My EPIC Summer

In a humble office above a Dupont Circle bagel shop in Washington, D.C., a very small army of dedicated attorneys fights to protect your digital privacy. They vigilantly watch the watchers, among them the actual U.S. Army with its “surveillance blimps.” They comb through public records to expose secret surveillance. They use their expertise to champion privacy at every level of the courts. They educate the public and government officials about the many threats to privacy and civil liberties created by government and private data collection. They are EPIC. In its twenty years of existence, the Electronic Privacy Information Center (EPIC) has been privacy’s best advocate since Justices Warren and Brandeis defined the right to privacy in 1890. During the summer of 2014, I got to join EPIC as an Internet Public Interest Opportunities Program (IPIOP) Clerk.

During my first week at EPIC, I met Edward Snowden’s parents. They were accepting EPIC’s annual Champions of Freedom award on Snowden’s behalf. During a celebratory dinner, some of the foremost privacy scholars spoke about EPIC’s vital contributions to privacy and civil liberties. I knew I had come to a special place.

IPIOP is designed to educate and train law students in the practice of public interest privacy law. Aside from working on exciting cases, we had weekly training sessions on aspects of privacy advocacy: amicus briefs, comments on agency rulemakings, the Freedom of Information Act (FOIA), etc. This combination of work and training not only deepened my knowledge of privacy law but also gave me insight into how to use litigation, FOIA, administrative remedies, and other tools to protect privacy and civil liberties in the digital world. Different privacy problems call for different remedies, and throughout the summer I learned to identify those channels for relief. For example, the Federal Trade Commission’s authority to prevent unfair and deceptive trade practices has become a relatively promising (if sometimes disappointing) avenue for protecting consumers’ privacy against commercial data collection. When we learned that Facebook had disclosed users’ data for psychological research, I helped EPIC file an FTC complaint claiming that the practice was unfair and deceptive.

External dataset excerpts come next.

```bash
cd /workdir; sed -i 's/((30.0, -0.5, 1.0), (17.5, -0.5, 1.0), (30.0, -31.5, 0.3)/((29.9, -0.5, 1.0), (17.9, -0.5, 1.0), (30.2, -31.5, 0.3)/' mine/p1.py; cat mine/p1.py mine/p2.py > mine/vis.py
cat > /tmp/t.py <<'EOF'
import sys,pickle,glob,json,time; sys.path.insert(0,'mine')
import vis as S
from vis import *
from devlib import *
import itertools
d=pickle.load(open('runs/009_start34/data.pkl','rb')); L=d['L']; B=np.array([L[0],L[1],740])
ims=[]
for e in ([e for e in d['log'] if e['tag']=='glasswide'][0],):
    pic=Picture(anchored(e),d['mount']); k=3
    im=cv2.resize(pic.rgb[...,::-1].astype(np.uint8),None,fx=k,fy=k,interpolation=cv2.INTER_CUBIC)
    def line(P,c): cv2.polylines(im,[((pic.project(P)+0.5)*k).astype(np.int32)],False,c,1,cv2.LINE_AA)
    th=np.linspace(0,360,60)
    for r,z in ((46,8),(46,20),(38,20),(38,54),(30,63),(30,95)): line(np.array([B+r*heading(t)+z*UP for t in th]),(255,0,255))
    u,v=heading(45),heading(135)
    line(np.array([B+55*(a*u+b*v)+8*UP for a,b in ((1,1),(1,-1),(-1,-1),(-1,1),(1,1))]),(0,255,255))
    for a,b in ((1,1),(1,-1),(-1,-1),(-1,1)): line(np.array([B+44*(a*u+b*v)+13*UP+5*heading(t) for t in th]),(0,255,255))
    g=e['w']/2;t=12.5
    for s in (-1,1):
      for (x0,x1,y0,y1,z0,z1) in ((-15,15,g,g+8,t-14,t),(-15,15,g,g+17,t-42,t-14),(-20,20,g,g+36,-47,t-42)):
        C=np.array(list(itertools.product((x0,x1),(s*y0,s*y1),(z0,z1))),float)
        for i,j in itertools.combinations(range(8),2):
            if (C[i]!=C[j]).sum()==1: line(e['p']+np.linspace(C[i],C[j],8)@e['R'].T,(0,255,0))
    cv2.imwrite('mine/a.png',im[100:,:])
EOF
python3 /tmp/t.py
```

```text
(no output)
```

I also learned how to use FOIA to uncover hidden details about government surveillance and data collection. I filed (and appealed) a FOIA request to find out more information about the FBI’s Next Generation Identification (NGI) program, which is currently being implemented by state and local law enforcement agencies. The program outfits law enforcement with facial recognition, iris scanning, and other technologies to identify individuals using a large biometric database compiled by the FBI. I asked for information about the use of mobile biometric applications—cell phone apps that officers can use in the field to identify individuals based on their faces, irises, fingerprints, etc.—in connection with NGI.

Of course, the courts are an important forum for privacy law. EPIC uses its privacy expertise to file amicus briefs in cases that can use its help. I was able to propose and help draft EPIC’s amicus brief in Smith v. Obama, a Ninth Circuit appeal challenging the NSA’s collection of phone records. This was a fun extension of my work at the Electronic Frontier Foundation, where I also worked on a phone records collection case.

When it comes to digital data, individuals cannot fully protect their own privacy, in part because data collection practices are not transparent. Advocacy organizations like EPIC perform the necessary functions of uncovering and pushing back against these surreptitious, overreaching, and often illegal practices. My IPIOP clerkship was a unique opportunity to learn not only the substantive law of privacy but also the processes through which public interest groups accomplish their goals.

Natasha Duarte is a dual-degree student and Roy H. Park Fellow in the J.D./M.A. program in the Schools of Law and Journalism. Her areas of interest are technology law and digital civil liberties, particularly privacy and free speech issues.